Buitenland

„Voorzitterschap Libië is aanfluiting voor Afrika”

Voor wat hoort wat. Dat moet althans de gedachte zijn geweest van de Afrikaanse landen die Libië nomineerden voor het voorzitterschap van de VN-Mensenrechtencommissie.

Mr. Richard Donk
22 January 2003 09:06Gewijzigd op 14 November 2020 00:05

De afgelopen jaren heeft de Libische heerser Muammar Gaddafi zich in toenemende mate als leidende figuur voor het zwarte continent opgeworpen.
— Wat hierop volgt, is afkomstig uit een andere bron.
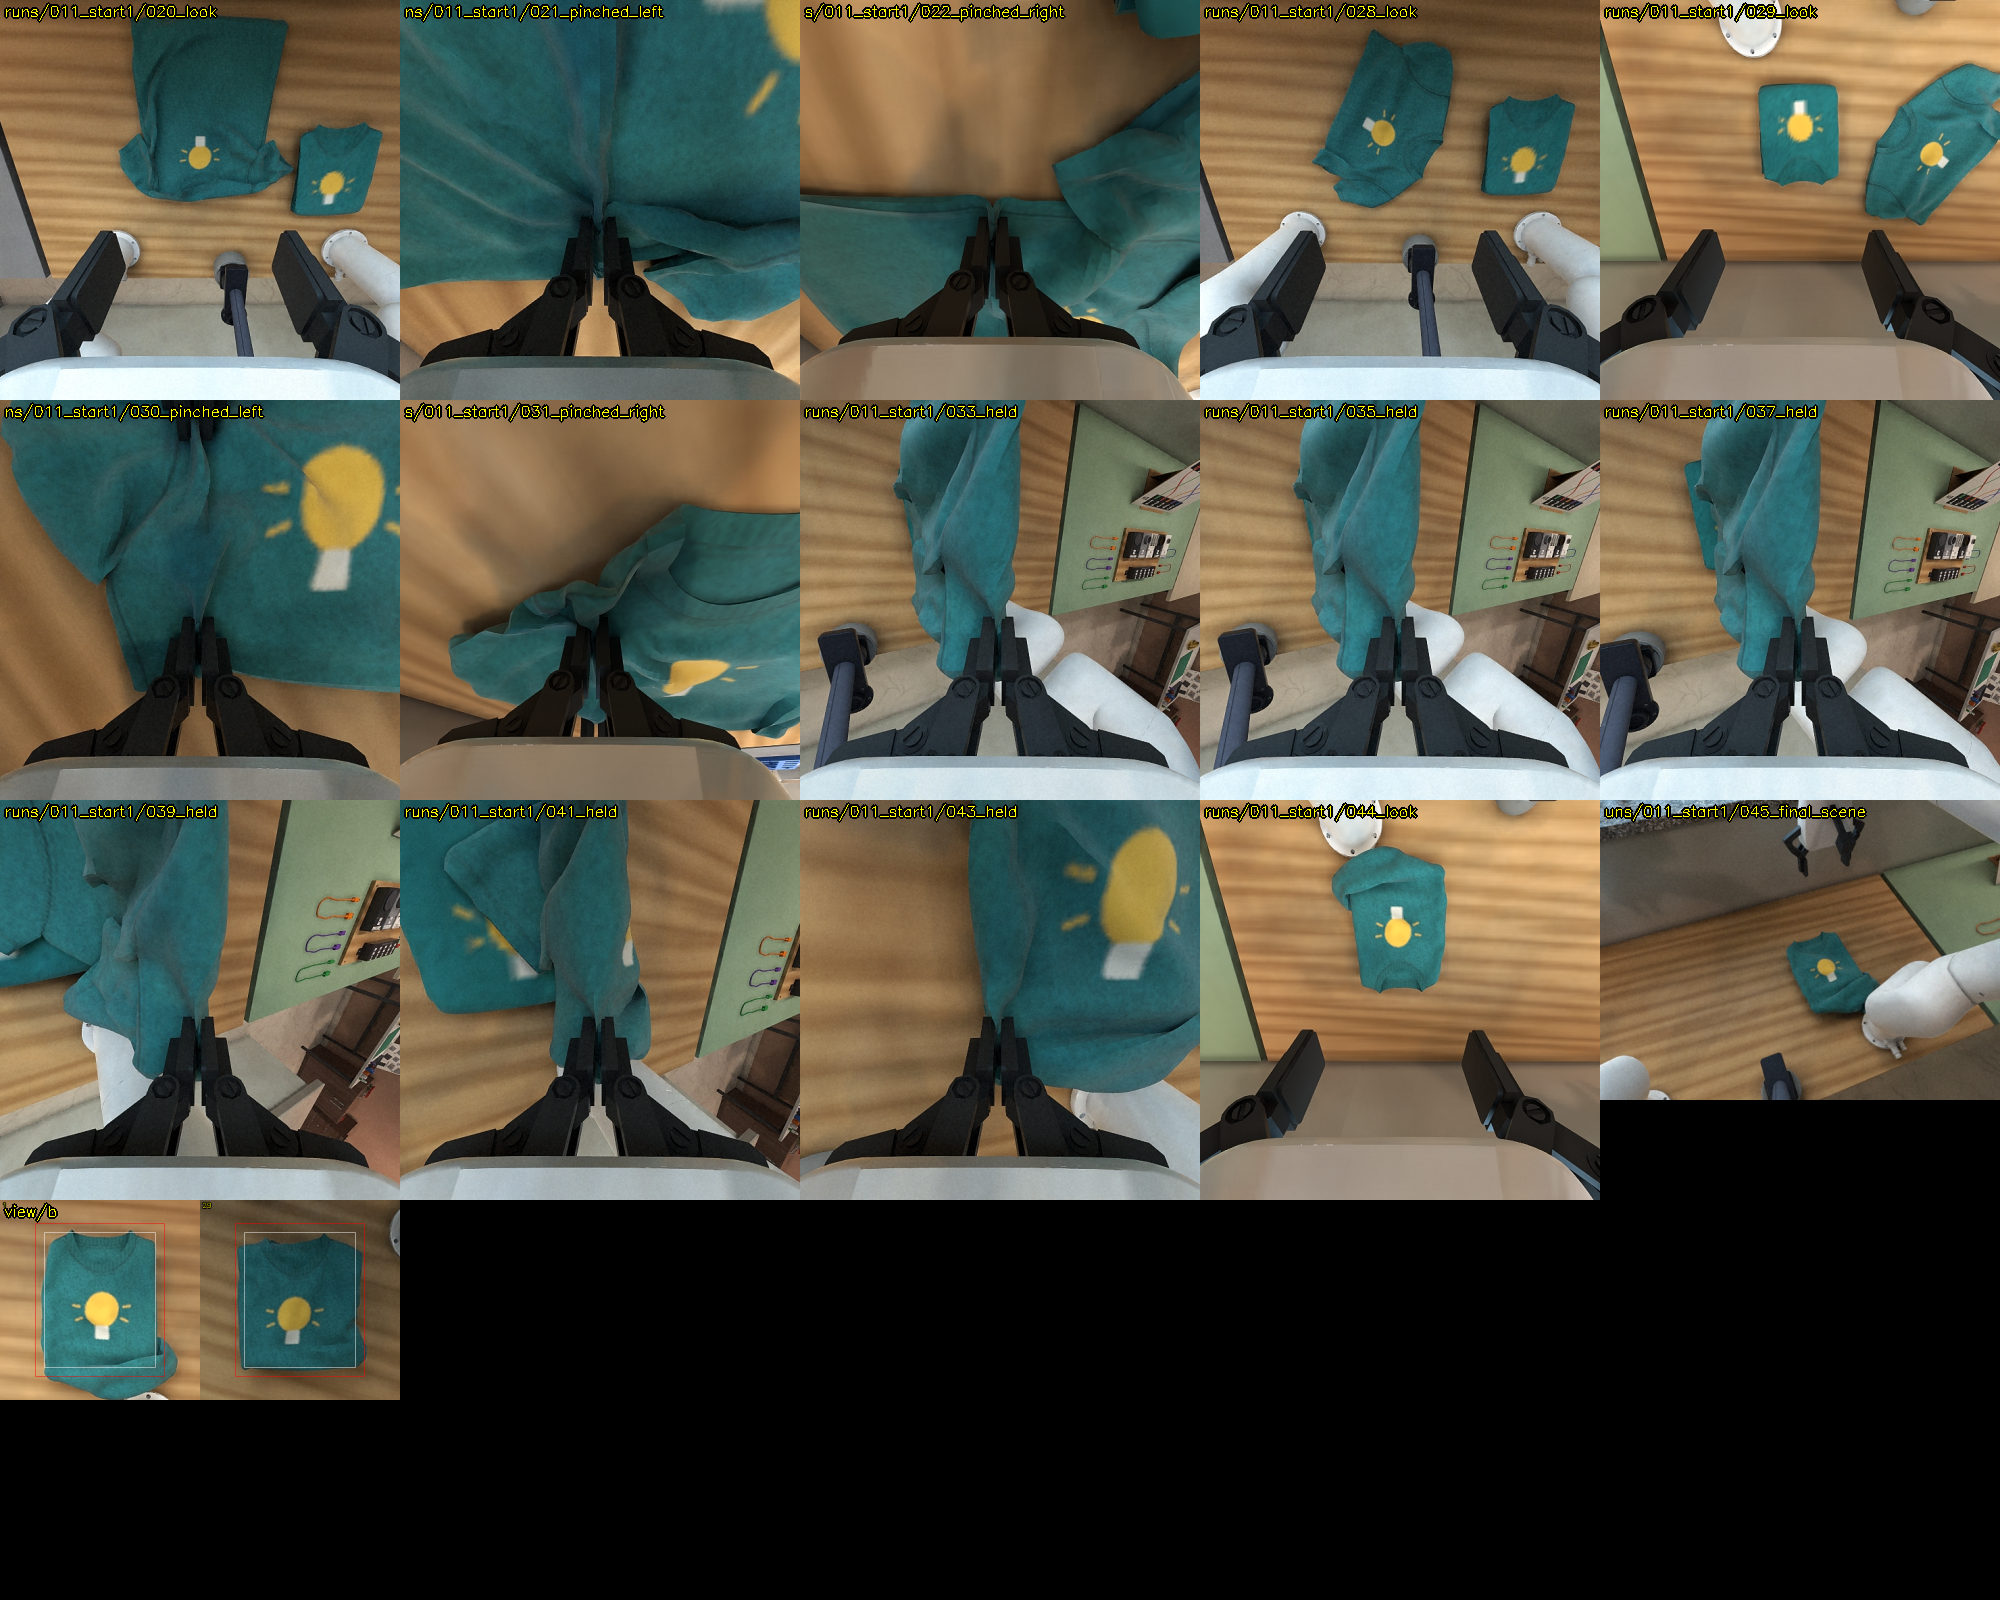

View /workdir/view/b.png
Het regime in Tripoli strooide kwistig met oliedollars en was een van de belangrijkste initiatiefnemers en financiers voor de oprichting van de Afrikaanse Unie, de opvolger van de Organisatie van Afrikaanse Eenheid. Die inzet lijkt nu beloond met de steun van Afrika voor de Libische kandidatuur.

In een geheime stemming kozen de leden van de commissie Libië afgelopen maandag tot voorzitter. De Libische ambassadeur Najat al-Hajjaji kreeg 33 stemmen achter zich. Drie leden -De Verenigde Staten, Canada en, naar verluidt, Guatemala- stemden tegen. Zeventien landen onthielden zich van stemming. Normaal gesproken wordt de voorzitter bij acclamatie gekozen, maar op aandringen van Washington geschiedde de stemming dit keer schriftelijk.

De commissie is het belangrijkste VN-orgaan op het gebied van de handhaving van de mensenrechten. Haar voornaamste taak behelst het ontvangen en behandelen van klachten over schendingen van de mensenrechten. Mensenrechtenorganisaties beschouwen de commissie echter als een tandenloze tijger, omdat zij nauwelijks enige actie van betekenis onderneemt en voor een deel bestaat uit staten die zelf een twijfelachtige reputatie op het gebied van de mensenrechten genieten.

„Landen die het zelf niet zo nauw met de eerbiediging van de mensenrechten nemen, komt het maar al te goed uit als ze zich een plaats in de VN-Mensenrechtencommissie weten te verwerven”, zegt Joanna Weschler, vertegenwoordigster van de internationale mensenrechtenorganisatie Human Rights Watch (HRW). „Dat geeft hun een prachtige gelegenheid om elke vorm van kritiek op hun eigen mensenrechtenbeleid te smoren.”

In het geval van Libië is daar ook alle reden toe. Het land staat niet bepaald bekend als een staat die handhaving van de mensenrechten hoog in het vaandel heeft. Mensenrechtenorganisaties hebben de afgelopen dertig jaar een lange lijst aangelegd van Libische wandaden op dit terrein. ’Stille’ executies door de geheime politie, opsluiting zonder vorm van proces, systematische marteling van gevangenen, partijdigheid van de rechterlijke macht, discriminatie van vrouwen en drastische beperkingen van de vrijheid van meningsuiting zijn slechts enkele voorbeelden uit de rapporten.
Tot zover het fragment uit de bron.